The disparity in mortality rates and access to quality and affordable care, between rural and urban Pakistan, is hardly a revelation. Yet, we have resigned ourselves to accept it among the harder truths of life. While access may be a ubiquitous problem all over the world, the disparity need not be this stark.
So the question to ask is: what can we do to improve the situation? This was the same question I asked myself after a recent meeting at the World Health Organisation on affordable and quality medical devices in the developing world.
When you talk to doctors in the rural areas and sometimes even in urban centres, they would talk about lack of equipment or more precisely, lack of equipment that works. They may also tell you about lack of local capacity to maintain the equipment. All these are valid and legitimate concerns. Yet, what they often won’t tell you is the lack of local capacity to innovate. Probably, because they cannot imagine local solutions to these grand challenges. But local solutions are not only the right answer, they are the only answer. Yes, a world where we address (some, if not all) technical needs for diagnostic, cure and disease management is within reach. A world where our own engineers are able to innovate and come up with low cost and robust diagnostics is actually a lot closer than we may think.
I am not saying that in a country where manufacturing of electronics is non-existent, we will be able to manufacture large-scale CT scans, but I am proposing that we have the capacity, even now, to develop hardware and software for small-scale diagnostics. Things like small probes to monitor the pulse and oxygen of an acutely sick infant may be powered by a cell phone. This small probe, called a pulse oximeter, will be the difference between the life and death of a baby. Or maybe, a handheld device can be made available to distinguish between TB, typhoid and dengue that works without power and in poor sanitation conditions. If this can be done in sub-Saharan Africa, Southeast Asia, India and Latin America, it can be done in Pakistan. So why don’t we do it?

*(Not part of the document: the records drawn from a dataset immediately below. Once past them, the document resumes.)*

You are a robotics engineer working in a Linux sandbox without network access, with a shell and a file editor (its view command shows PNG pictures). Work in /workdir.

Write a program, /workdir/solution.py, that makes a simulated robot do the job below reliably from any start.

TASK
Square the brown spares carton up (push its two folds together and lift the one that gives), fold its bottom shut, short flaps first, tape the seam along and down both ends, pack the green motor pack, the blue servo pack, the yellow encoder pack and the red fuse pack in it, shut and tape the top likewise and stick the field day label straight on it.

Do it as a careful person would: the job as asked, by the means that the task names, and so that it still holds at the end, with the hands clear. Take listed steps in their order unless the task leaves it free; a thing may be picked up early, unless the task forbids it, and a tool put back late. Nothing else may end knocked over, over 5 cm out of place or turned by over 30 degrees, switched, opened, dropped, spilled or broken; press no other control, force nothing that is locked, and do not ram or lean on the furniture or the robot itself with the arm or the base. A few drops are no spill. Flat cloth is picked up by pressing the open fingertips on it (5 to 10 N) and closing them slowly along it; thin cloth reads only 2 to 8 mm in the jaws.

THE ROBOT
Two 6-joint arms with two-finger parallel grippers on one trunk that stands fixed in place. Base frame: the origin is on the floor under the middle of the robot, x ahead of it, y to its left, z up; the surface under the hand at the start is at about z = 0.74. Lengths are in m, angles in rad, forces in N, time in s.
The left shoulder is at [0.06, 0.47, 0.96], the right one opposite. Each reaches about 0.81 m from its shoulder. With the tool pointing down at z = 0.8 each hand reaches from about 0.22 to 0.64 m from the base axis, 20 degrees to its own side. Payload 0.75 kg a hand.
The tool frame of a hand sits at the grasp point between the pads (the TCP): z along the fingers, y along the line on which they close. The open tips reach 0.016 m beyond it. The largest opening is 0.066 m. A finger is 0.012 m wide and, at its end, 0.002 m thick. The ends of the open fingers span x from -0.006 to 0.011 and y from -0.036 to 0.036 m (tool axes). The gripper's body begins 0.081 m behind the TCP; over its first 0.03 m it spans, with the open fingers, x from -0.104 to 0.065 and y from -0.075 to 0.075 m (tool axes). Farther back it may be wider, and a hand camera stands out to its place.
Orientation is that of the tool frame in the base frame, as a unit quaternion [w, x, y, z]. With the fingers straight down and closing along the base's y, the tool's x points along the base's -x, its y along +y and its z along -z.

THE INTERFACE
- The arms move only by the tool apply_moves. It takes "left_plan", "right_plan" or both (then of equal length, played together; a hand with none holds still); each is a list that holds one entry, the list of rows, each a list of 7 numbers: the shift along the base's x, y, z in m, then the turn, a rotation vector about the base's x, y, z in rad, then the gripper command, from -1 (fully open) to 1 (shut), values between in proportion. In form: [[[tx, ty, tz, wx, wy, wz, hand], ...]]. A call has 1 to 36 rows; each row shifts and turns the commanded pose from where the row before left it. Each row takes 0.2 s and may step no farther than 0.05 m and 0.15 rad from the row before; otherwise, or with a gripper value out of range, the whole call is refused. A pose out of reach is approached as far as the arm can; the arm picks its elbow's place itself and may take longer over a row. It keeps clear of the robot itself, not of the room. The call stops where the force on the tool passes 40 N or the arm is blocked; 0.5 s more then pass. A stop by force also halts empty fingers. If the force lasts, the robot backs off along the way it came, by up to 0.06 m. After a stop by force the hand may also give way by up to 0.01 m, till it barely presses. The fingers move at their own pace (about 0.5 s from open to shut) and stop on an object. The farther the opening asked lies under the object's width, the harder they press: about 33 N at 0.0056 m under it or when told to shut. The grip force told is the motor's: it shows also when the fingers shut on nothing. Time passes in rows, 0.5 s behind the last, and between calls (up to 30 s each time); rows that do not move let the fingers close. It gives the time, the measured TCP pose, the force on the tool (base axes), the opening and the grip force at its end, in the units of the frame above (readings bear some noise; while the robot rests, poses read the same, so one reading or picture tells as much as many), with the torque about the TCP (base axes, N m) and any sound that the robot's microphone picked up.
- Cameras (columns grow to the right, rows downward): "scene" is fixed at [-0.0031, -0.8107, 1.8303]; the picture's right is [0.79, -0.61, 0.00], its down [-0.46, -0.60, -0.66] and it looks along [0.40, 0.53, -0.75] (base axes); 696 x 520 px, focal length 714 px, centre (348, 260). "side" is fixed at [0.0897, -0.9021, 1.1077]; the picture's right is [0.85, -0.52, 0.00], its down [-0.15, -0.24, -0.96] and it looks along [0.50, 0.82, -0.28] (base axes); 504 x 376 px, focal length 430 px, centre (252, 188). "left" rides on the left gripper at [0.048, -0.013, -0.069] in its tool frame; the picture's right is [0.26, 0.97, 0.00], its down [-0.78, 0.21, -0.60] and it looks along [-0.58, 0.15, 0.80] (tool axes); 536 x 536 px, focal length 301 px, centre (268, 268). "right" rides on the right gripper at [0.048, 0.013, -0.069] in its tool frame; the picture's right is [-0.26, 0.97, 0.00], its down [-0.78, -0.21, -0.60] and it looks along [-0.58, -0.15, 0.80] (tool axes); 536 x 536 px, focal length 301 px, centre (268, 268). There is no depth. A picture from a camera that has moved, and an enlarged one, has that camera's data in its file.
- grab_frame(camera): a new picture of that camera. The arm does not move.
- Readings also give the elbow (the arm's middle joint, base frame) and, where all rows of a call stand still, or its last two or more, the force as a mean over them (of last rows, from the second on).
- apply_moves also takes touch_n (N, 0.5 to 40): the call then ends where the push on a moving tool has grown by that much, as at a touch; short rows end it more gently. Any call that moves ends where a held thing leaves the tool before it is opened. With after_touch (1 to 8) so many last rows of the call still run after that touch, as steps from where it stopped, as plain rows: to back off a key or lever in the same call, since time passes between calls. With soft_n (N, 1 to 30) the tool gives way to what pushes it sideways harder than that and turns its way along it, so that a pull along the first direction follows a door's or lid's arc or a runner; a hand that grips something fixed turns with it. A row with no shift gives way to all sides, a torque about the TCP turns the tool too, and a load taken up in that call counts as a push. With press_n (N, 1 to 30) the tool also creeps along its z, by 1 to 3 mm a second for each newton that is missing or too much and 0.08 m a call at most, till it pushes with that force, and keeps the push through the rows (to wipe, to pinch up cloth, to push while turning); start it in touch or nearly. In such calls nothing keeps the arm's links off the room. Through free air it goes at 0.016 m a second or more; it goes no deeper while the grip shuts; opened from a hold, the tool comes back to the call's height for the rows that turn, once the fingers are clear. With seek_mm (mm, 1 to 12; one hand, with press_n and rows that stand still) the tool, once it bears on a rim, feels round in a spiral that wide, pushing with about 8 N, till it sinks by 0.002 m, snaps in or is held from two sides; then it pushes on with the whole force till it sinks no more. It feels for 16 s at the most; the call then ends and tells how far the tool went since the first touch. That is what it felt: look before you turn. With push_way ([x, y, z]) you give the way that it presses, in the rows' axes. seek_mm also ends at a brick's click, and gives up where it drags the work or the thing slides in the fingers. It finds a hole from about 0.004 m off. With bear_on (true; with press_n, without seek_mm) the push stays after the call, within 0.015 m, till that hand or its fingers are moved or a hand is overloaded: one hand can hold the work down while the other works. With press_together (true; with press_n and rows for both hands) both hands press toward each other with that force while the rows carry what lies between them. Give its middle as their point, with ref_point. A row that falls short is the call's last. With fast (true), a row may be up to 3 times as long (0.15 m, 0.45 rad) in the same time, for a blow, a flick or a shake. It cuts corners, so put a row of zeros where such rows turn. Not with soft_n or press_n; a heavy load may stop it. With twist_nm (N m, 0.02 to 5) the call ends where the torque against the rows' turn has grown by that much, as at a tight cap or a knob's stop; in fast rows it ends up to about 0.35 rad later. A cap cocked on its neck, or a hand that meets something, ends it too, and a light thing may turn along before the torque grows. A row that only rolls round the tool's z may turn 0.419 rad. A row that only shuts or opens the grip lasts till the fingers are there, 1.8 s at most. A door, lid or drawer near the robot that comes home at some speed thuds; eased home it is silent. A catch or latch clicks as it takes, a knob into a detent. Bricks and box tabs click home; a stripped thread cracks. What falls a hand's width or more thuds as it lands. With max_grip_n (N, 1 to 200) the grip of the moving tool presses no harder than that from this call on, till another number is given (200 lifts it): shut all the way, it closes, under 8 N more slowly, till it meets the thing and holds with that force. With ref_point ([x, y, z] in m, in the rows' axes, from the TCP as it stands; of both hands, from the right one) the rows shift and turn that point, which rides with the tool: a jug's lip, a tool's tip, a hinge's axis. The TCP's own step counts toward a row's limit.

Well, it gets a bit tricky here. In our educational system, we ask our talented students to choose between pre-med and pre-engineering when they are barely 16. The physical and mental barriers that we create then, condemn the imagination to life imprisonment. I am not arguing about changing the educational system — though it desperately needs to change — but arguing about changing the mindset. It’s a call to arms for our doctors to tell our engineers, our innovators and our scientists about the tools that will help them save babies and cure the sick.
Now, two more questions are worth thinking about. First, how and where should we start? Well, for a change, let’s be bold. Imagine, that every week, just for half an hour, on primetime TV, a team of doctors give out challenges to the engineers and innovators of the nation about what their needs are. It is very likely that there will be a lot of people responding to that call. Some may succeed and many may fail, but at the very least, we will have a discussion, an exchange and hopefully a solution.
The second question is: how and who will fund the projects? I am certain that if we can get enough good ideas, there will be a market for these products. As an example, a couple of weeks ago, the Bill and Melinda Gates Foundation announced the recipients of their ‘Grand Challenges’ grants, which focused on innovation in global health. Half were from India, South Africa, Uganda, Botswana and other developing countries, each grantee getting a million dollars or more for the transformative change they will bring.
Bigger than an individual grant or a product, the outcome of the bridge between doctors and innovators will be a self-sustaining eco-system that will eventually improve the state of our healthcare system.
Published in The Express Tribune, January 5th, 2012.